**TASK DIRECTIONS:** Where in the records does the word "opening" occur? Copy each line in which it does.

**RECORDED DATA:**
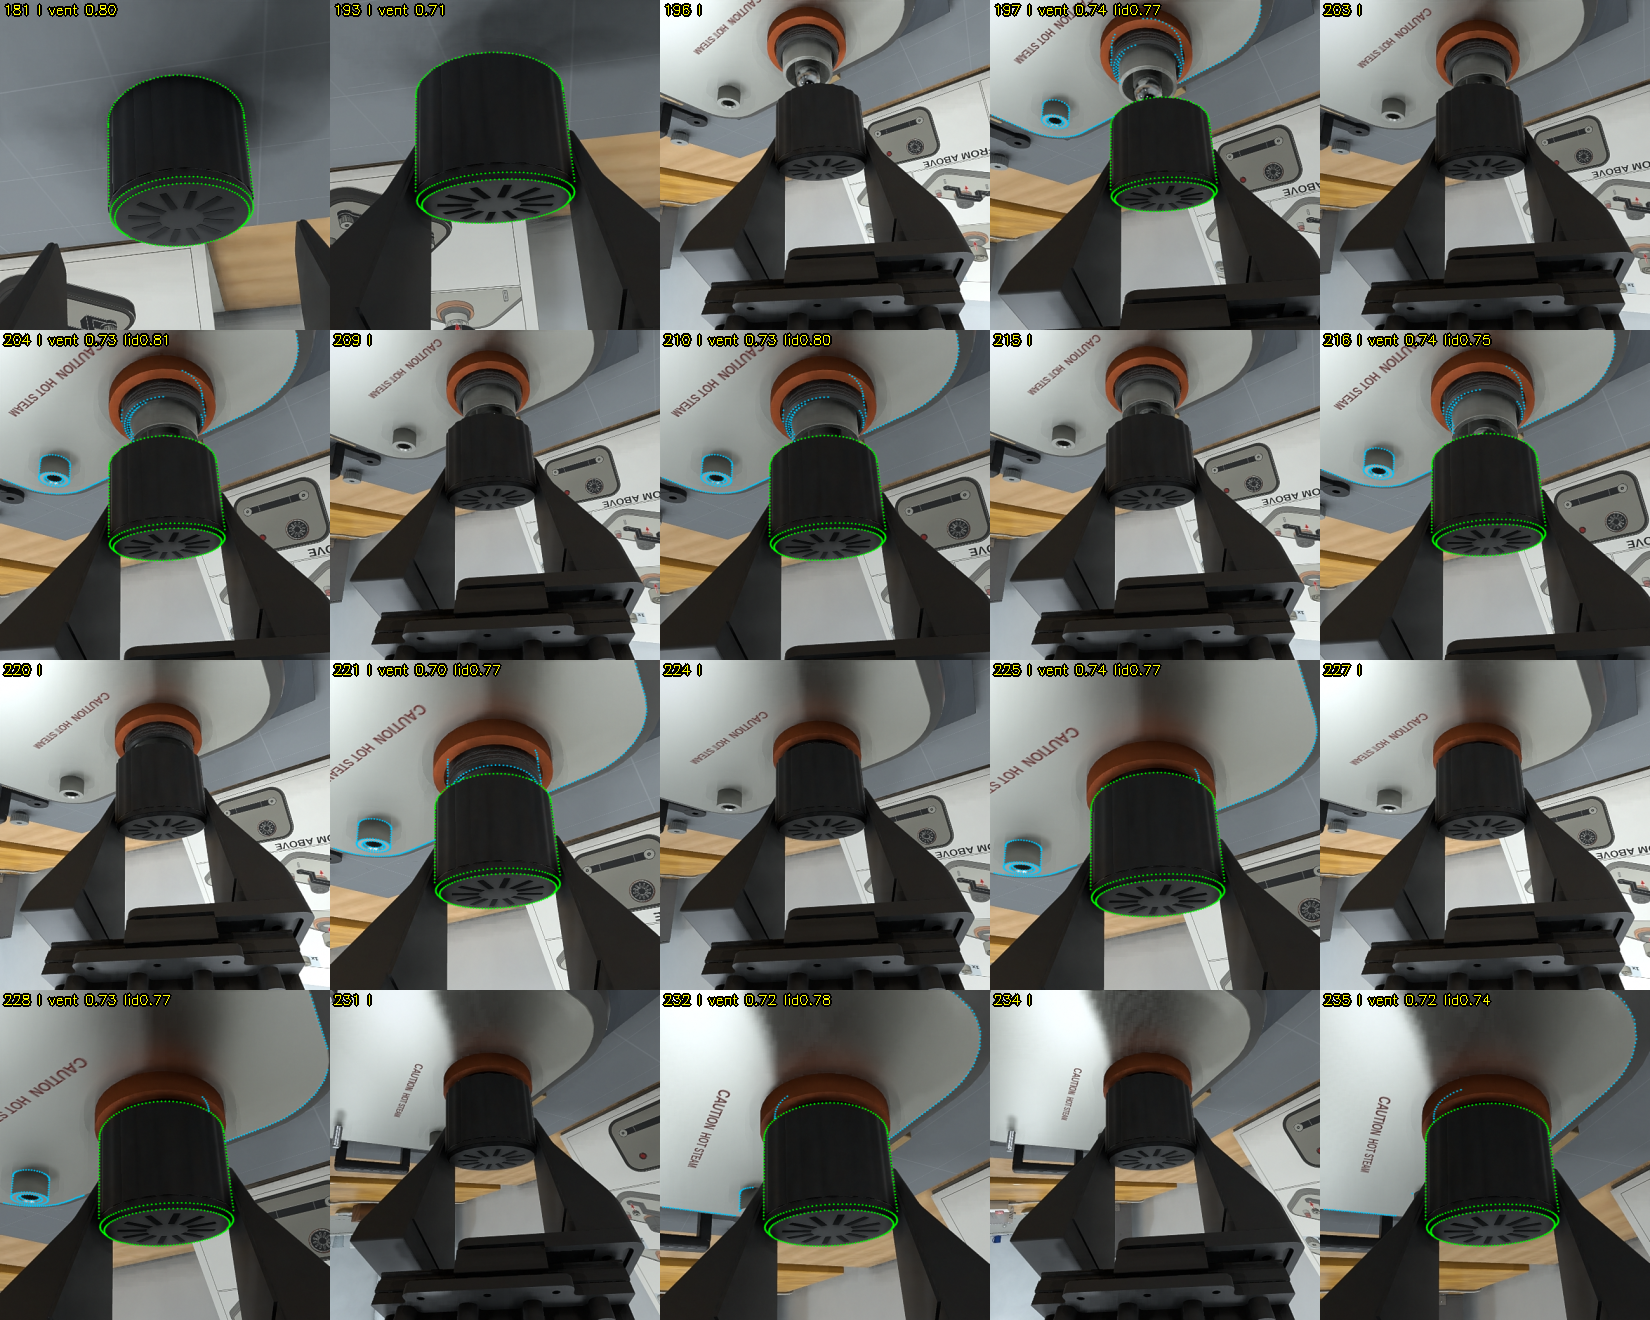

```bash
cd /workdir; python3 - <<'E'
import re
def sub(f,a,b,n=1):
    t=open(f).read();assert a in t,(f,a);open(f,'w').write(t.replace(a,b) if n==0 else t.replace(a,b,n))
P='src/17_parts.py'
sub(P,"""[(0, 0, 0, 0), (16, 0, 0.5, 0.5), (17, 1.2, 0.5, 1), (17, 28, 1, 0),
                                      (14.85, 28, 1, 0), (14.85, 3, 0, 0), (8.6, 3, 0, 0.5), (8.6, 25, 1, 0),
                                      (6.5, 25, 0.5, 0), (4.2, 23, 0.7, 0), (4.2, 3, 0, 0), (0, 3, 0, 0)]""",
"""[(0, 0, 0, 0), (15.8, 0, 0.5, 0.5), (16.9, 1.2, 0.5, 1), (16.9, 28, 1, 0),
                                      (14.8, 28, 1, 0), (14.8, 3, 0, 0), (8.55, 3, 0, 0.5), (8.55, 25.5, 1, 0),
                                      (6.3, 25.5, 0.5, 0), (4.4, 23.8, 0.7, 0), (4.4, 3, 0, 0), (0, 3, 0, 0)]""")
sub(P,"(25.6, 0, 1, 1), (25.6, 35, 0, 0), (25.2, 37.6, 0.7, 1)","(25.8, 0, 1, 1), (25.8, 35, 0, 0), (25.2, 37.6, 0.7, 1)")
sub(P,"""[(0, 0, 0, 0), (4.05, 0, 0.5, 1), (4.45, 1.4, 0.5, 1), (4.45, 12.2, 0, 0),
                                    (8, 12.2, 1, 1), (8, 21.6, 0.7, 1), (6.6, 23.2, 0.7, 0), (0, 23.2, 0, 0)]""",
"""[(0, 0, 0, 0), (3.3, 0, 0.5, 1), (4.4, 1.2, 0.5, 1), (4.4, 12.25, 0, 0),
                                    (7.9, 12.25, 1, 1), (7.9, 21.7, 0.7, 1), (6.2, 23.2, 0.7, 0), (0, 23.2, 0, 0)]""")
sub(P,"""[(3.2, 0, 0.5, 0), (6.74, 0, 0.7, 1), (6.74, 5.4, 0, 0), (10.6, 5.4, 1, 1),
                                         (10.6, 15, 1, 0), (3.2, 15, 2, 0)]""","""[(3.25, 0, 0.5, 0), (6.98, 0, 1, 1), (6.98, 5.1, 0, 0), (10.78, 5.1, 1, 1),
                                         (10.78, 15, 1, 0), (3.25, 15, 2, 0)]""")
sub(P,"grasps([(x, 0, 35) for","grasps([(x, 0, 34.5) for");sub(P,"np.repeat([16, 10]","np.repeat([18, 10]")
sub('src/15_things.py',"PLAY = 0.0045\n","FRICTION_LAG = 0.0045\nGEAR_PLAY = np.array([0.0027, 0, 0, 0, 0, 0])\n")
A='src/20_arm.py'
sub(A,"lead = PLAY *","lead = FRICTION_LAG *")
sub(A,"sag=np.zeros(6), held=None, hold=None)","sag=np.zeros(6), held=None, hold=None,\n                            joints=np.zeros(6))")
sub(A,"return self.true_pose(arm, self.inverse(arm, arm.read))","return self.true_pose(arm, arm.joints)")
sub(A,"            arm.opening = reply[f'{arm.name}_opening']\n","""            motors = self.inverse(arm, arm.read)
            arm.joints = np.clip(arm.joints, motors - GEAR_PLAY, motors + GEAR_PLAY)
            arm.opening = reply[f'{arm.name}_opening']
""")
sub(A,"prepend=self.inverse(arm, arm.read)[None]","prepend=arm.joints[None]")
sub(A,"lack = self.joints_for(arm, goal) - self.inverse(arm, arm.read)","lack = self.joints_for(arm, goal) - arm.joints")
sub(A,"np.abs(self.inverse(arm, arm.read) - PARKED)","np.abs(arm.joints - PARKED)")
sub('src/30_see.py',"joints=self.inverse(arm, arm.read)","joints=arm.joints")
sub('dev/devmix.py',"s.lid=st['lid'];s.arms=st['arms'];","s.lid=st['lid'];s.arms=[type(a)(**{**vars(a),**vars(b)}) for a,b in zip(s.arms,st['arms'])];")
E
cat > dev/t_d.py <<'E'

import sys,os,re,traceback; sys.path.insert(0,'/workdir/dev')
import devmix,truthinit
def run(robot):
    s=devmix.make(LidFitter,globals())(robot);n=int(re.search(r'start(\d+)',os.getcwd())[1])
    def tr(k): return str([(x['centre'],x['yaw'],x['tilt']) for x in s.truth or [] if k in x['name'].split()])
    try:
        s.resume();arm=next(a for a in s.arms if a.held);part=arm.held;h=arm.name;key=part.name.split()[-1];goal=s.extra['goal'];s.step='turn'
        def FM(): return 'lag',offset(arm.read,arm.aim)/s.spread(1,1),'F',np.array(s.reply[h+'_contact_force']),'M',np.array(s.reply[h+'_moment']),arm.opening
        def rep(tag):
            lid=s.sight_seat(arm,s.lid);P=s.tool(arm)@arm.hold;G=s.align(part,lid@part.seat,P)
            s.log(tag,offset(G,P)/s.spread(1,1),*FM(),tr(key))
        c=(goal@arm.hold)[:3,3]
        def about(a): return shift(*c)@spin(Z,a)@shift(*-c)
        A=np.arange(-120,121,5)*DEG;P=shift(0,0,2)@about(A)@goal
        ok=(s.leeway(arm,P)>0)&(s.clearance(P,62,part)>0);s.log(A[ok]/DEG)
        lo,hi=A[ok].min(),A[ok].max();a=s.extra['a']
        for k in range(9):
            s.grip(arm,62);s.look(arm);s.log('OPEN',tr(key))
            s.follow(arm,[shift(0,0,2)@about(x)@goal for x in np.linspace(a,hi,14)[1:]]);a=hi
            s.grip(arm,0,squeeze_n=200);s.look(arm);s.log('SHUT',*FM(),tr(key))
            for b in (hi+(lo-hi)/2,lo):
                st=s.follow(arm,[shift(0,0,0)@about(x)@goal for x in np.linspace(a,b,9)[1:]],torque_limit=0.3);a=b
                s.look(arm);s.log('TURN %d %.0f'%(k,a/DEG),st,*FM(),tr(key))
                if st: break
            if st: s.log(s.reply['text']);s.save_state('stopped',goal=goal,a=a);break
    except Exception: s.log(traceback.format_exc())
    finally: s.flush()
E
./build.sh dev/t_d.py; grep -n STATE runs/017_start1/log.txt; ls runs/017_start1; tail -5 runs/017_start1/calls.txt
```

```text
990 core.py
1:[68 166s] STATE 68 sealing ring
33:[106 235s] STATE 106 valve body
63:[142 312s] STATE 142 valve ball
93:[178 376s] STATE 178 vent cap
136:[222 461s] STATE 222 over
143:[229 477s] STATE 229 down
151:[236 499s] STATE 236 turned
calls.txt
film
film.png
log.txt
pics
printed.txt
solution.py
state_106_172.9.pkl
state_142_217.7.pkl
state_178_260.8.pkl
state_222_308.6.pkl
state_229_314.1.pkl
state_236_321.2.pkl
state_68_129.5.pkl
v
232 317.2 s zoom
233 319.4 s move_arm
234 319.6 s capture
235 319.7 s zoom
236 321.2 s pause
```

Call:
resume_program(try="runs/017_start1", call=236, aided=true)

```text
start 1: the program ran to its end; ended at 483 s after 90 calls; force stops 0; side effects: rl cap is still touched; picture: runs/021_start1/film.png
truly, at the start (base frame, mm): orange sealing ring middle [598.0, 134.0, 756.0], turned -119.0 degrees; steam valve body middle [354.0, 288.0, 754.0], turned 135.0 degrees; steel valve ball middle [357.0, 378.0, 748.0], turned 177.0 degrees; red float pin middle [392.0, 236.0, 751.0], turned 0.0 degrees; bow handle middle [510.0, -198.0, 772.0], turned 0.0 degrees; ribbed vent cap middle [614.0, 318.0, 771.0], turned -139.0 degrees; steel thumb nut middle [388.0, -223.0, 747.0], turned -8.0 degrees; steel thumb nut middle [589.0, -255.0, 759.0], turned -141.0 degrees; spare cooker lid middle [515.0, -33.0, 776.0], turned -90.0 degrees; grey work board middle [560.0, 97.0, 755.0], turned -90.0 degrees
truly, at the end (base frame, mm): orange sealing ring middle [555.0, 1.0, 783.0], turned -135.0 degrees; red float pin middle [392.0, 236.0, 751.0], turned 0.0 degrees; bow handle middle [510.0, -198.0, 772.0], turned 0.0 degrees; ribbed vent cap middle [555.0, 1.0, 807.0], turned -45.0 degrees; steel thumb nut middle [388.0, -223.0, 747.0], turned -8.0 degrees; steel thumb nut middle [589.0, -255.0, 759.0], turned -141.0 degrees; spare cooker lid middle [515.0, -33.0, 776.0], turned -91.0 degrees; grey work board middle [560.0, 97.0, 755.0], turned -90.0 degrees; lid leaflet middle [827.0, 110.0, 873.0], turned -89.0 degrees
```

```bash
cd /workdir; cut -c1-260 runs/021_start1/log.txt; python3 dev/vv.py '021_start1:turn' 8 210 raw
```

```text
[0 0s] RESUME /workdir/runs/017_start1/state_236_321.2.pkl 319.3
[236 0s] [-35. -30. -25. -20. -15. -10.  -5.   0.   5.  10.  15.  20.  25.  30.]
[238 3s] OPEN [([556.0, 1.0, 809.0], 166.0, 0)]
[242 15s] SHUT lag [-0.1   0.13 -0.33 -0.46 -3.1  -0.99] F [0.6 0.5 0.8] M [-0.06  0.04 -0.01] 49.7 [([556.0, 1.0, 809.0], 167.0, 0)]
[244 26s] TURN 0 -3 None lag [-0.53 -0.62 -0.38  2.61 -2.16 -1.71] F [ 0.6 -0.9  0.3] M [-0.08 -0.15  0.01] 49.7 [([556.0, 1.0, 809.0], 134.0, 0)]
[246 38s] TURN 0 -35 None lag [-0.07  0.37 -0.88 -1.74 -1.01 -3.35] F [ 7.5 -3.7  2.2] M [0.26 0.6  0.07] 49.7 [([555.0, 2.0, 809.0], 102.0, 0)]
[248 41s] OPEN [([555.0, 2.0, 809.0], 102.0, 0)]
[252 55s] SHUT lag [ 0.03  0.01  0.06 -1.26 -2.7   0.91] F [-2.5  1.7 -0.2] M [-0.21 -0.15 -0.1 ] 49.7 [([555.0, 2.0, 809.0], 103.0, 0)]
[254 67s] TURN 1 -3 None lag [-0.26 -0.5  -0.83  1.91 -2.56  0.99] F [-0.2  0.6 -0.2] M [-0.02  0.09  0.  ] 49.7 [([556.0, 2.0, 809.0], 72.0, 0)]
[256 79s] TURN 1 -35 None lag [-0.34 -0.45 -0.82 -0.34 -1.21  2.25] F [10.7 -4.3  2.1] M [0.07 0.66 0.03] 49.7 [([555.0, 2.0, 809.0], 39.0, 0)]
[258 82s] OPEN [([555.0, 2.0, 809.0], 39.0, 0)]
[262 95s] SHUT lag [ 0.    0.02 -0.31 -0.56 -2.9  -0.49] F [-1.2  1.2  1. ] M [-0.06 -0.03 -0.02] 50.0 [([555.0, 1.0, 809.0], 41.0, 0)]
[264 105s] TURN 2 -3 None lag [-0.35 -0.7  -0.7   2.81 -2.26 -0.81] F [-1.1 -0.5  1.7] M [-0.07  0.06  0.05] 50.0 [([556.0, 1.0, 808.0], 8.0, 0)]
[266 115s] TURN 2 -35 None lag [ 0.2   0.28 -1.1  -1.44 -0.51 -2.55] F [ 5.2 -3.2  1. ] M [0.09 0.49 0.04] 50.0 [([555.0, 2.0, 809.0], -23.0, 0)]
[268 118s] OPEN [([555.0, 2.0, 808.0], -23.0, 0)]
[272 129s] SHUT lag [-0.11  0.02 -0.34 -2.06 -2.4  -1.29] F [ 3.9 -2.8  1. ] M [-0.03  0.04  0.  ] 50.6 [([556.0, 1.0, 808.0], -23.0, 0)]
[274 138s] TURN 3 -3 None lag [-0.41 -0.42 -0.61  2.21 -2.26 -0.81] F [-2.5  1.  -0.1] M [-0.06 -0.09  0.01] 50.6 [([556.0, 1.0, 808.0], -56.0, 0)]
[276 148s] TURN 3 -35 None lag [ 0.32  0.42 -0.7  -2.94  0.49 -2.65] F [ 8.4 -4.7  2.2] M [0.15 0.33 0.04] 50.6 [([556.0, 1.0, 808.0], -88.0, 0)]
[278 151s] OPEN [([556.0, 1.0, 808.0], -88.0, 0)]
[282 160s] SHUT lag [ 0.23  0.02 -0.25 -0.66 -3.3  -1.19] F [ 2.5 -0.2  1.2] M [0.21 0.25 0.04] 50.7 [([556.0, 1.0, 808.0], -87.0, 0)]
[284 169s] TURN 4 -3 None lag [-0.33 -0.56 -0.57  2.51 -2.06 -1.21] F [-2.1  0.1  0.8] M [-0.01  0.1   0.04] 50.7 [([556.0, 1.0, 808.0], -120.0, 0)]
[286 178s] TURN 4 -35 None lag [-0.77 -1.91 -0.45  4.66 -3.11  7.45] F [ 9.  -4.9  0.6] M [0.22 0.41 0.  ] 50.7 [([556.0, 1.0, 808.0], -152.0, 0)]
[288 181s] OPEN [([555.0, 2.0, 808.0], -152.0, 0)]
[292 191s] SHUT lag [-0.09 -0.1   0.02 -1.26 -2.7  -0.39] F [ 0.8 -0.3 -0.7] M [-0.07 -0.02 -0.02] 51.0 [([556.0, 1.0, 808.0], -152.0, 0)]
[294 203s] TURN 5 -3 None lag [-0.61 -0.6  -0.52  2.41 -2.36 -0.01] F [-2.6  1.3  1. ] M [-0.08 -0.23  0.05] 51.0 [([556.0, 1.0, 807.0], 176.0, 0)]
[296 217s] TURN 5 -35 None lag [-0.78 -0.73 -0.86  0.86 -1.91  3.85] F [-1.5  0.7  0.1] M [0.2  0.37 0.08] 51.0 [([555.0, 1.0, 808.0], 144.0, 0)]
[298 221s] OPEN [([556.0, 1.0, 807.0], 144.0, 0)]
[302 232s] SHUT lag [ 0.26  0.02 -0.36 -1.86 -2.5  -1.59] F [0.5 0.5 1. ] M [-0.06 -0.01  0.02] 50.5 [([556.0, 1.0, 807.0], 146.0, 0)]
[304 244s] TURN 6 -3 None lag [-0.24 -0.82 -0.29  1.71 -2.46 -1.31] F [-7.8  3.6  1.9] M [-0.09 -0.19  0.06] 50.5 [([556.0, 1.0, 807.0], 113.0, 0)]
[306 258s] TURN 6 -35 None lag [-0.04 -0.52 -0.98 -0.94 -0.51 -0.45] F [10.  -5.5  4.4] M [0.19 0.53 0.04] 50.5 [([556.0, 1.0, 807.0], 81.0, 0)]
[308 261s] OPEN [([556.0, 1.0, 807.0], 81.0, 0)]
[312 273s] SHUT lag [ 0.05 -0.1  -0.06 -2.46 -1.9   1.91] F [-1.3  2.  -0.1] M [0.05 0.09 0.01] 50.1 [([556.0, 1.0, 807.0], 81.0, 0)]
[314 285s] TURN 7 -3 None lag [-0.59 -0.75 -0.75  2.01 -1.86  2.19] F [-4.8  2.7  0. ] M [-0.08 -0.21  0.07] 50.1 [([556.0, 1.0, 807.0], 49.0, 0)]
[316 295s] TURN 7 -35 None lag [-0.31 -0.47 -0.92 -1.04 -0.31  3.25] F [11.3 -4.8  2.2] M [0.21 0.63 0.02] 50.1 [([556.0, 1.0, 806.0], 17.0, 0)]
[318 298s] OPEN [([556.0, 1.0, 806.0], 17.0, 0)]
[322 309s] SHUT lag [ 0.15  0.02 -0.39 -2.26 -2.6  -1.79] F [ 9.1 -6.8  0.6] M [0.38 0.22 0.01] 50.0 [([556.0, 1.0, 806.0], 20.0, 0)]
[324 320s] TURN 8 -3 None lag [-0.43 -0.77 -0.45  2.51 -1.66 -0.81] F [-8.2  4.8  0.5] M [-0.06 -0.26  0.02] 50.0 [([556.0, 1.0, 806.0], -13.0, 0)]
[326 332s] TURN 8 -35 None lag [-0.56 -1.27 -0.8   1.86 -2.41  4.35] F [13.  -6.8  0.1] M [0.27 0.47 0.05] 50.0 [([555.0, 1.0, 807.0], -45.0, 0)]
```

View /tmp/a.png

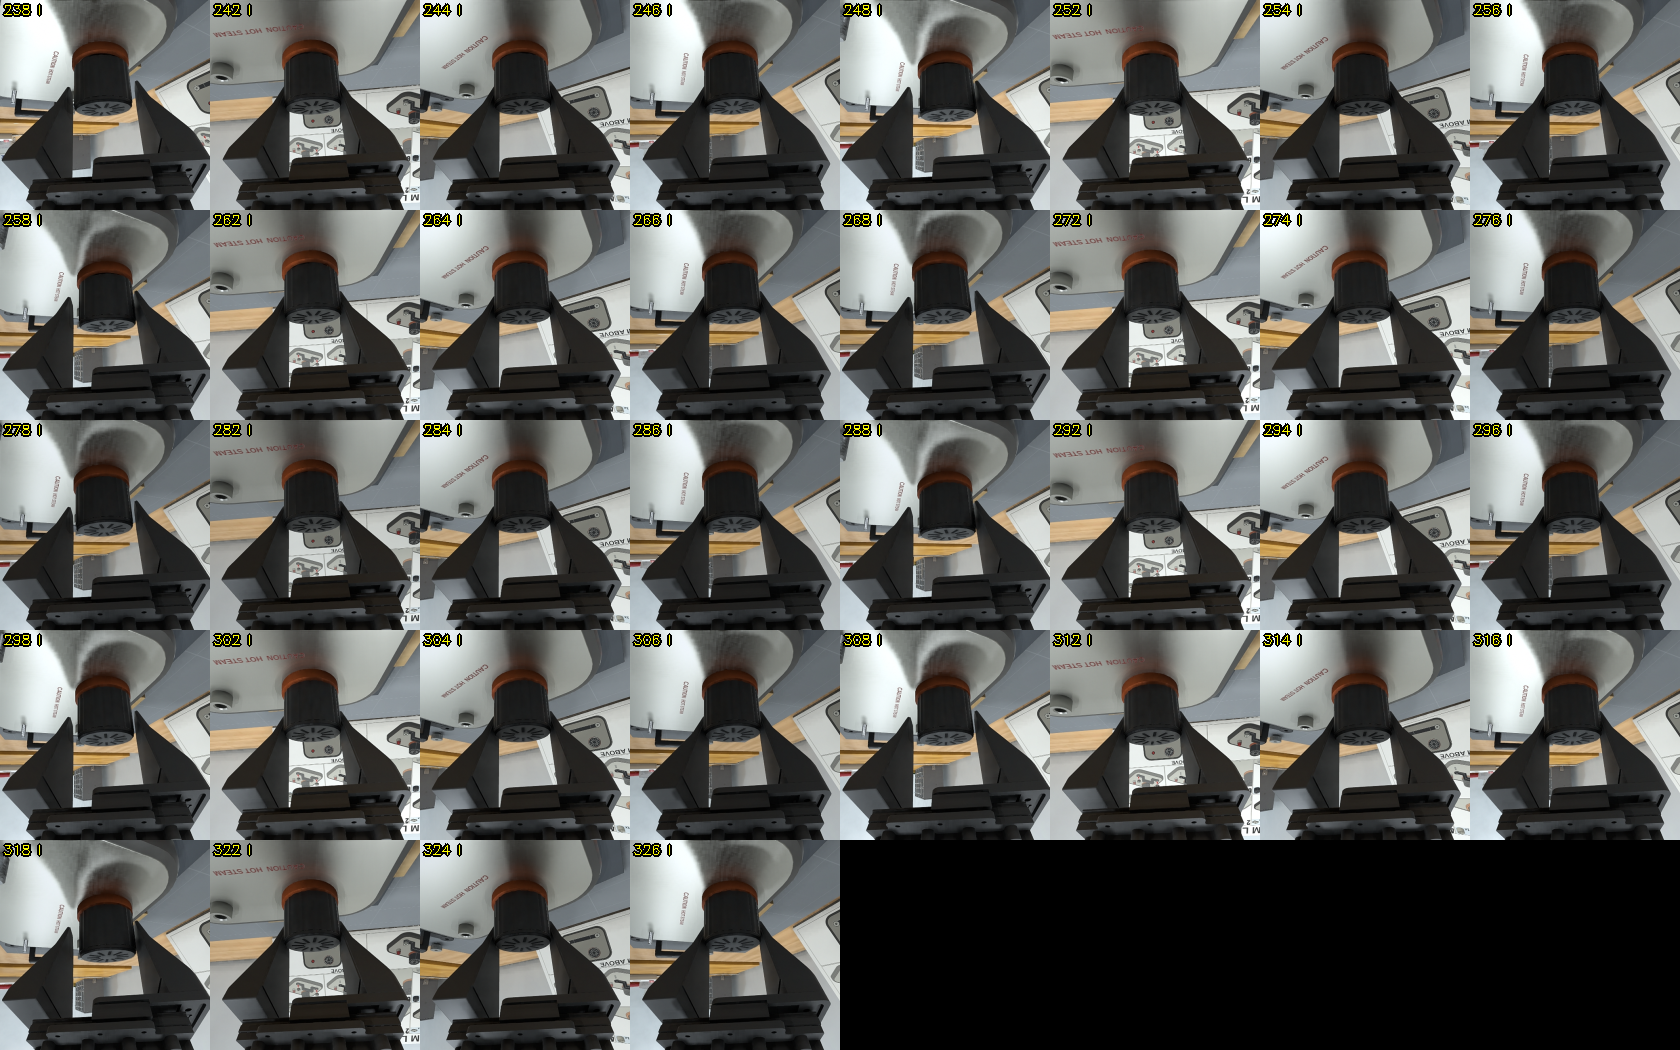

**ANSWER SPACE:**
sub(A,"            arm.opening = reply[f'{arm.name}_opening']\n","""            motors = self.inverse(arm, arm.read)
            arm.opening = reply[f'{arm.name}_opening']
        def FM(): return 'lag',offset(arm.read,arm.aim)/s.spread(1,1),'F',np.array(s.reply[h+'_contact_force']),'M',np.array(s.reply[h+'_moment']),arm.opening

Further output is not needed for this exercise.